McDonald, J., delivered the opinion of the court, in which all justices
joined.
Gary Dickey (argued) of Dickey, Campbell, & Sahag Law Firm, PLC,
Des Moines, for appellant.
Thomas J. Miller, Attorney General, Samuel P. Langholz (argued) and Ryan
Sheahan, Assistant Attorneys General, for appellees. 2
McDONALD, Justice.
Michael Savala sued the State of Iowa, the Iowa Department of
Corrections, and the director of the Iowa Department of Corrections, Jerry
Bartruff, for employment discrimination. Savala alleged the defendants
discriminated against him on the basis of his age, race, color, and national origin,
all in violation of the Iowa Civil Rights Act. On the morning of trial, Savala
objected to the composition of the jury venire. He claimed the jury venire did not
represent a fair cross section of the community “based on an
underrepresentation of Latinos in the jury population.” Savala requested two
years of data to help him support his challenge to the venire. The district court
denied the challenge and the request, holding the fair-cross-section requirement
does not apply to civil jury trials. The case proceeded to trial, and the jury found
Savala failed to prove any of his claims.
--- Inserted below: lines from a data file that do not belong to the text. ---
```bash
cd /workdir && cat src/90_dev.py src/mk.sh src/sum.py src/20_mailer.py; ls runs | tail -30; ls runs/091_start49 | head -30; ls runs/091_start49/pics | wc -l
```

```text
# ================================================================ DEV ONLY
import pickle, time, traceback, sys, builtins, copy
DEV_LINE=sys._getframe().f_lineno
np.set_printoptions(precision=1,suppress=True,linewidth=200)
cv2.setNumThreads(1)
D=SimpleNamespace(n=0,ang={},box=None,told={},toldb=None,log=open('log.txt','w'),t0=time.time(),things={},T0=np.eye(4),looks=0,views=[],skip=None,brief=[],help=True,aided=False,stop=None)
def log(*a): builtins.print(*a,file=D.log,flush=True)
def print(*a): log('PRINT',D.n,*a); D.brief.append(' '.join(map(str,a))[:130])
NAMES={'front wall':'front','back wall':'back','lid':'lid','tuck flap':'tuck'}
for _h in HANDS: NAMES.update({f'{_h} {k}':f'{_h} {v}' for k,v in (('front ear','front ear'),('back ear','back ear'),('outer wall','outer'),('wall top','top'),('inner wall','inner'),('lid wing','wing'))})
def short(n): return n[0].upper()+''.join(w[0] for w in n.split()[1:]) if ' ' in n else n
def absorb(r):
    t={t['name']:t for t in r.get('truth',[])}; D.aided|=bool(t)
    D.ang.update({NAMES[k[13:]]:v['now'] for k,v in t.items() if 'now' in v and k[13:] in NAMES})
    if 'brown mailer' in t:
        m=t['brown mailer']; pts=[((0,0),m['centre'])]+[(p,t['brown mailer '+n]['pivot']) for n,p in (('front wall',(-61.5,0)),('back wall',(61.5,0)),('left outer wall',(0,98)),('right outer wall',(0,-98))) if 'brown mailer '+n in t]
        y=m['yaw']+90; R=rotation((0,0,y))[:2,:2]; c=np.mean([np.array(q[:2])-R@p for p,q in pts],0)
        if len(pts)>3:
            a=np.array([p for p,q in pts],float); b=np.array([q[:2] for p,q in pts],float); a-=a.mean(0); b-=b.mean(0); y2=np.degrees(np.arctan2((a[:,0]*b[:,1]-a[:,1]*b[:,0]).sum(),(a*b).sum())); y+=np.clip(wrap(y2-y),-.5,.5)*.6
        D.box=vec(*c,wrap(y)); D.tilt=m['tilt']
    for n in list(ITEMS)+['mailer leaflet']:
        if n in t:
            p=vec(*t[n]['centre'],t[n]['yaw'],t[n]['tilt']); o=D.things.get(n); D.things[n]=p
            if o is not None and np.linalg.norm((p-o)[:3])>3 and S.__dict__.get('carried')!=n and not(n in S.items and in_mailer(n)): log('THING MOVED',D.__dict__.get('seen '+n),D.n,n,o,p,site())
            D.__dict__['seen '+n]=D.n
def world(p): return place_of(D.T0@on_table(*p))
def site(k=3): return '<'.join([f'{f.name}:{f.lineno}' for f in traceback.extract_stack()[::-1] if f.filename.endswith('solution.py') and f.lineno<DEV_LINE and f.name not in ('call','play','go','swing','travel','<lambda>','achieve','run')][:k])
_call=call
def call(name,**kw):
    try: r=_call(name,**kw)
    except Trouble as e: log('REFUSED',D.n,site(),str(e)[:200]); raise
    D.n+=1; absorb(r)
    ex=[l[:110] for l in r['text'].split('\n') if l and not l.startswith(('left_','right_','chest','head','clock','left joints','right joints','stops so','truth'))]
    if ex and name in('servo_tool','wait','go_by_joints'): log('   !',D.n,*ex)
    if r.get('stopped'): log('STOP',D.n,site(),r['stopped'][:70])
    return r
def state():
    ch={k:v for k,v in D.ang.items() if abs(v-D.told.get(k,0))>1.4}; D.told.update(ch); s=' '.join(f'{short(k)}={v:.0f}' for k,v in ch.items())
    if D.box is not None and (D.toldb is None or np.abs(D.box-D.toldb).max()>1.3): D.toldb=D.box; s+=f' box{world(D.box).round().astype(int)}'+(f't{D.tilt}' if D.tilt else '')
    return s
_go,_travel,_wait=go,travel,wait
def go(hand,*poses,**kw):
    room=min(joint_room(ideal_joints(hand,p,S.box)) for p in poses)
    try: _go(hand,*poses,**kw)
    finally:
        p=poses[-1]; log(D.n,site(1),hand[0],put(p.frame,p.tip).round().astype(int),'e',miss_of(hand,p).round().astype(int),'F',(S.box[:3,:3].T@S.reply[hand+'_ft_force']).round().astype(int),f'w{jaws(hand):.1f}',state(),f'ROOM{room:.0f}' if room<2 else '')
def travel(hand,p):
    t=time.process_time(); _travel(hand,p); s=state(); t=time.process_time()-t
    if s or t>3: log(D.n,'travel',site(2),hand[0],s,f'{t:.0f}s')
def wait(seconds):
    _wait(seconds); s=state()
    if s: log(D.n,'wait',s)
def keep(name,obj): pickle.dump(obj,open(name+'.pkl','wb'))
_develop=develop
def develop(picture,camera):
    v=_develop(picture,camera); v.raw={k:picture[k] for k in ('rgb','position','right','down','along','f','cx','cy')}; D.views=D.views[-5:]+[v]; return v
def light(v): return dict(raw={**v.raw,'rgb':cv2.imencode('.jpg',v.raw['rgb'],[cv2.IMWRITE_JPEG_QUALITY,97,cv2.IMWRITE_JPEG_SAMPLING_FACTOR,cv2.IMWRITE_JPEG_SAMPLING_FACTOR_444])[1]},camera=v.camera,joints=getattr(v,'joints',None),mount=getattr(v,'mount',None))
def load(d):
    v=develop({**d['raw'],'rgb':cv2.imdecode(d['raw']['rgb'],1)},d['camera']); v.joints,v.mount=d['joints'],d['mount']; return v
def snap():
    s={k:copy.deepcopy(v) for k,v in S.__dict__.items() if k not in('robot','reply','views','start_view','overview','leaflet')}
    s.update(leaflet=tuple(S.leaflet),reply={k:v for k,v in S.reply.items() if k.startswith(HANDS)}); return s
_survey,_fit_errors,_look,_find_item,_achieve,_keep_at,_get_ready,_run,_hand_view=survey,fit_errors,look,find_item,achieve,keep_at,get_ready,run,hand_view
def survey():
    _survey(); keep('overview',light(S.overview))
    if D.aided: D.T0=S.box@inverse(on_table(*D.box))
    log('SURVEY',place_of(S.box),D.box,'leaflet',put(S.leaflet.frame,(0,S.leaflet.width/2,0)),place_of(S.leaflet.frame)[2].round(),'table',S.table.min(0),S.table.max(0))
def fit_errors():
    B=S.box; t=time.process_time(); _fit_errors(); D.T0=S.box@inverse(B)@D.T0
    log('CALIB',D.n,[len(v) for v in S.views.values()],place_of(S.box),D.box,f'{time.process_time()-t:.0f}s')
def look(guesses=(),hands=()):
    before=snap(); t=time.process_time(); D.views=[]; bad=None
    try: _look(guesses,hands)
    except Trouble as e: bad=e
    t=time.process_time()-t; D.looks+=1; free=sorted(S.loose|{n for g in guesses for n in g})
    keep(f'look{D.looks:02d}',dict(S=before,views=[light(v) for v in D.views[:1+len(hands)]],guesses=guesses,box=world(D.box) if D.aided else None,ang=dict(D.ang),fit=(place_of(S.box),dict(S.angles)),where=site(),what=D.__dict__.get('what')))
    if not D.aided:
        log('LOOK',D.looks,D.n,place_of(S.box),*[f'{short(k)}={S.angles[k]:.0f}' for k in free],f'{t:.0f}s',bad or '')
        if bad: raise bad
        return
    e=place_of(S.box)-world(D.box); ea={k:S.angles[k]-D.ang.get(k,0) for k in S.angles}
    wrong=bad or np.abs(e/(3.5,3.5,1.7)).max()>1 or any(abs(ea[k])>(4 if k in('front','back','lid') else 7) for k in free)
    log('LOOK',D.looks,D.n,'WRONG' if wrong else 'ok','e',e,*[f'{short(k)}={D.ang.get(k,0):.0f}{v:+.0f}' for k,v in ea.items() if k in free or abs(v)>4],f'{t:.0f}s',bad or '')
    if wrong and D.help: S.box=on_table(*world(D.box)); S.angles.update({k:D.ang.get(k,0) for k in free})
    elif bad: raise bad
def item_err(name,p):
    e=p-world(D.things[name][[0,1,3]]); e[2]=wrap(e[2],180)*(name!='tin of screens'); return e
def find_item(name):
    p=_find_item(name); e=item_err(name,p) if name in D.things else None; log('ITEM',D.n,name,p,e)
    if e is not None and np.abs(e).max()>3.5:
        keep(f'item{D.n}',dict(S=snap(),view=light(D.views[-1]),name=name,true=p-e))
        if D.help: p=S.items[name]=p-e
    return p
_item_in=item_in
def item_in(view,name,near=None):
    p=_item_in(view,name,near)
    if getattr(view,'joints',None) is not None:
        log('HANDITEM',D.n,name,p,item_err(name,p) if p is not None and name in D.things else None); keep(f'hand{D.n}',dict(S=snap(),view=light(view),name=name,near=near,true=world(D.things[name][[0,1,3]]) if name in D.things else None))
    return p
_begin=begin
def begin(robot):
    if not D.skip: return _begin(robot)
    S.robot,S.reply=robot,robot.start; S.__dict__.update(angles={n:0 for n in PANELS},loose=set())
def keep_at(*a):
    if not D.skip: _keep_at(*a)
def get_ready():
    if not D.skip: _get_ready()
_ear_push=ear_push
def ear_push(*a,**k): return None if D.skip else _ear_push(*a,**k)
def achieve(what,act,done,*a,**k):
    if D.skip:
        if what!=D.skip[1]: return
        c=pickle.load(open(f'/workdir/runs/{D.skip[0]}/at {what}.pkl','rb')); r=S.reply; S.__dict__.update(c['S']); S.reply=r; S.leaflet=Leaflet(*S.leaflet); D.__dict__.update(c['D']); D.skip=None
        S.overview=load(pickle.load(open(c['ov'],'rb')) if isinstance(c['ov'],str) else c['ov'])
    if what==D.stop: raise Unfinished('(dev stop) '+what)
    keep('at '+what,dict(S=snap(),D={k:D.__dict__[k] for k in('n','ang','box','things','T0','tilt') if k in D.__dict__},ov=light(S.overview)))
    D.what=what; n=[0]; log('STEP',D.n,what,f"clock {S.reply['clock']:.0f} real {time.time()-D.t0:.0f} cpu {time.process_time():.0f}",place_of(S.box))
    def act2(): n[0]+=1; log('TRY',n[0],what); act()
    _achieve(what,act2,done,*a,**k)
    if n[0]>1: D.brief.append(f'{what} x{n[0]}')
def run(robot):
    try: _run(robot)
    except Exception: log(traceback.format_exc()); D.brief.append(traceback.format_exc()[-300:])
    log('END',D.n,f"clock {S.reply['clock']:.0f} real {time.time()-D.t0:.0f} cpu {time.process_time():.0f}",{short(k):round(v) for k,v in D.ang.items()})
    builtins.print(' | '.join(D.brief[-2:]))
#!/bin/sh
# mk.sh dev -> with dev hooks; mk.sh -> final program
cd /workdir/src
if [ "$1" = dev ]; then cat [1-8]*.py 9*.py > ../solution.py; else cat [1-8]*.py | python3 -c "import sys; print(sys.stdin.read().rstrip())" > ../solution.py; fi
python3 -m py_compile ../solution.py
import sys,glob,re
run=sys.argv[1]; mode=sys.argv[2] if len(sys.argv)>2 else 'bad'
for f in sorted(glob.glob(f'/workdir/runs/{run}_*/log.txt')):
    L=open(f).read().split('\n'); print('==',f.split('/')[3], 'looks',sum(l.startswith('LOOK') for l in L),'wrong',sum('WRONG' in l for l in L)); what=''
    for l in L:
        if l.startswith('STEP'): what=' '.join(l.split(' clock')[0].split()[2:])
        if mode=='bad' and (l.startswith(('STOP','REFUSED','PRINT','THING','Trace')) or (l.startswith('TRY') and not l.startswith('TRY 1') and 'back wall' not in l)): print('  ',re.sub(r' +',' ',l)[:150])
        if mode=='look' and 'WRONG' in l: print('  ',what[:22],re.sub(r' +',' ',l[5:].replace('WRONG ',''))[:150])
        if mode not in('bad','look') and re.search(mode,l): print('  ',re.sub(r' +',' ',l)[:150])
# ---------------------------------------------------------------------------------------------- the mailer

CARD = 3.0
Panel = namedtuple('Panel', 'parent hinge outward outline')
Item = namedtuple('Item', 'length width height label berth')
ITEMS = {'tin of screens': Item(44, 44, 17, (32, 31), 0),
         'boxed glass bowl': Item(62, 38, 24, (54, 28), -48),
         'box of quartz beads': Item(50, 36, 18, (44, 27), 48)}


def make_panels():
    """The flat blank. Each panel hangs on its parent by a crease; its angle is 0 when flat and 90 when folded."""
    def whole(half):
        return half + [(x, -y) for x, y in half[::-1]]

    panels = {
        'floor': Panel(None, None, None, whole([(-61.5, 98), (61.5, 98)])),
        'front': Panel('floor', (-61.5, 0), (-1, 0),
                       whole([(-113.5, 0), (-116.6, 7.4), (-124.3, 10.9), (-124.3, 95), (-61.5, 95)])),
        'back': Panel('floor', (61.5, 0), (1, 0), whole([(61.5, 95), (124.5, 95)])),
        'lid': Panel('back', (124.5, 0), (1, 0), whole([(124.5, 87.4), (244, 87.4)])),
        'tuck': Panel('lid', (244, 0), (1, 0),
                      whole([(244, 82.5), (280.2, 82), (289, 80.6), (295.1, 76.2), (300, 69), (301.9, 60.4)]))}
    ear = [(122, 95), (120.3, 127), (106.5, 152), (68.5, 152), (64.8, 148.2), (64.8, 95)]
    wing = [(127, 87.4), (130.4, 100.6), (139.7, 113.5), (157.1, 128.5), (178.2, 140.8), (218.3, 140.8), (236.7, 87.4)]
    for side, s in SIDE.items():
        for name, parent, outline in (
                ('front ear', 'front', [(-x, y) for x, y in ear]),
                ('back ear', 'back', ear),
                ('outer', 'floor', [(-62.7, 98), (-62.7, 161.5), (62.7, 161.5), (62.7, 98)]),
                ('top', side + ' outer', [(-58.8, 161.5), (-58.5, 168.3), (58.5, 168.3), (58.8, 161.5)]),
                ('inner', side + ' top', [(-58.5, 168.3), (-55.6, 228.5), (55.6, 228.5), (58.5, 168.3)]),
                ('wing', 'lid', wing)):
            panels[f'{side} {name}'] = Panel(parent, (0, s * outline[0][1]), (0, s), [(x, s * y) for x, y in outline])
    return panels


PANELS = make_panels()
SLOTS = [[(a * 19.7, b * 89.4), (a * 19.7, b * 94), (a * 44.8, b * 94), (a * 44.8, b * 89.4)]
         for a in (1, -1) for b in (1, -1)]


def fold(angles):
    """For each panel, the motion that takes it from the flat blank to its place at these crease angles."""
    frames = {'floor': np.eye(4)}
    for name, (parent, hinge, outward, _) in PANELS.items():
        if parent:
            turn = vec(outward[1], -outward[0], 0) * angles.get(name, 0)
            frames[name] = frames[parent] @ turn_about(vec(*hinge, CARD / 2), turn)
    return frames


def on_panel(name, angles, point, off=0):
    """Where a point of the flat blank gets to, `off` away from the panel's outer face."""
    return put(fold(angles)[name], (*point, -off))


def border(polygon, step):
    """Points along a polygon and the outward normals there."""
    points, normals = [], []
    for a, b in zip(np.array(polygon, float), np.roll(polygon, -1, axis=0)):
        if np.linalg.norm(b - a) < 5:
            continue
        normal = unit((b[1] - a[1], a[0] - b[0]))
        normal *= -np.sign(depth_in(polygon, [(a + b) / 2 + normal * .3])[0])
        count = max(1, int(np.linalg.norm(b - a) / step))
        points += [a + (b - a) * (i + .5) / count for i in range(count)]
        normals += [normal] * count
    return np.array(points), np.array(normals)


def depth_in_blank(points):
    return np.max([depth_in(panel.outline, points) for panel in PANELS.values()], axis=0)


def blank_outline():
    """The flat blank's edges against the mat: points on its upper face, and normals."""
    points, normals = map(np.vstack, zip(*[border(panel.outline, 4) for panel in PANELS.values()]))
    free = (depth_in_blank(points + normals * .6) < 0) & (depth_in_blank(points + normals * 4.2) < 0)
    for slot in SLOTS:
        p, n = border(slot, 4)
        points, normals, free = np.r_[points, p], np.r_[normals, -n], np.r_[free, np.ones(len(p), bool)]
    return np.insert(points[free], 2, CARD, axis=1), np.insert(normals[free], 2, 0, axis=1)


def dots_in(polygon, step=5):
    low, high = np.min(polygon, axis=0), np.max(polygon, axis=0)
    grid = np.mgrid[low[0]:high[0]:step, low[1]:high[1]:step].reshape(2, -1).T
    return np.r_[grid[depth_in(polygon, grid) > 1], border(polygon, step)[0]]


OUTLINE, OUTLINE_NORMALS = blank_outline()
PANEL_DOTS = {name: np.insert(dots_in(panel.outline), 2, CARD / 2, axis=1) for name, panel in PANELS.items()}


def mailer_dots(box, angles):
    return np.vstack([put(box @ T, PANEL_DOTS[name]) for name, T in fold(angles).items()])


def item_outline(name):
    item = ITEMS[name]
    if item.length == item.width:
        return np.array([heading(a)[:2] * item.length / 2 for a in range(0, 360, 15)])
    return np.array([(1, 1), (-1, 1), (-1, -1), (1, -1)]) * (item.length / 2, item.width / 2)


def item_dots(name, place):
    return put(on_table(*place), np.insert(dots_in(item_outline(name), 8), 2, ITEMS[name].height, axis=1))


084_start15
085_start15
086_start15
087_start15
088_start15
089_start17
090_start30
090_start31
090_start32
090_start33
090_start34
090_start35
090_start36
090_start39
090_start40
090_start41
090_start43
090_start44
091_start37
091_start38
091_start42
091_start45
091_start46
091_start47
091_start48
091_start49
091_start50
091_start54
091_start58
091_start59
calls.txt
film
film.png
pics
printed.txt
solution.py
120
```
In this appeal, Savala contends the Fifth
and Seventh Amendments to the United States Constitution require that civil
juries, like criminal juries, be drawn from a fair cross section of the community.
Our review is de novo. See State v. Plain, 898 N.W.2d 801, 810 (Iowa 2017).
With respect to criminal cases, the Supreme Court’s fair-cross-section
jurisprudence arises under the Sixth Amendment to the United States
Constitution and is applied to state governments through the Fourteenth
Amendment. In the leading case on the topic, Taylor v. Louisiana, the Court held
systematic exclusion of women during the jury selection process denied a
criminal defendant his right to a petit jury selected from a fair cross section of
the community. 419 U.S. 522, 533 (1975). The Court has never applied its 3
constitutional fair-cross-section jurisprudence outside the context of criminal
prosecutions. See Berghuis v. Smith, 559 U.S. 314, 319 (2010) (“The Sixth
Amendment secures to criminal defendants the right to be tried by an impartial
jury drawn from sources reflecting a fair cross section of the community.”);
Duren v. Missouri, 439 U.S. 357, 369 (1979) (discussing “the quality of
community judgment represented by the jury in criminal trials”). Nor could it.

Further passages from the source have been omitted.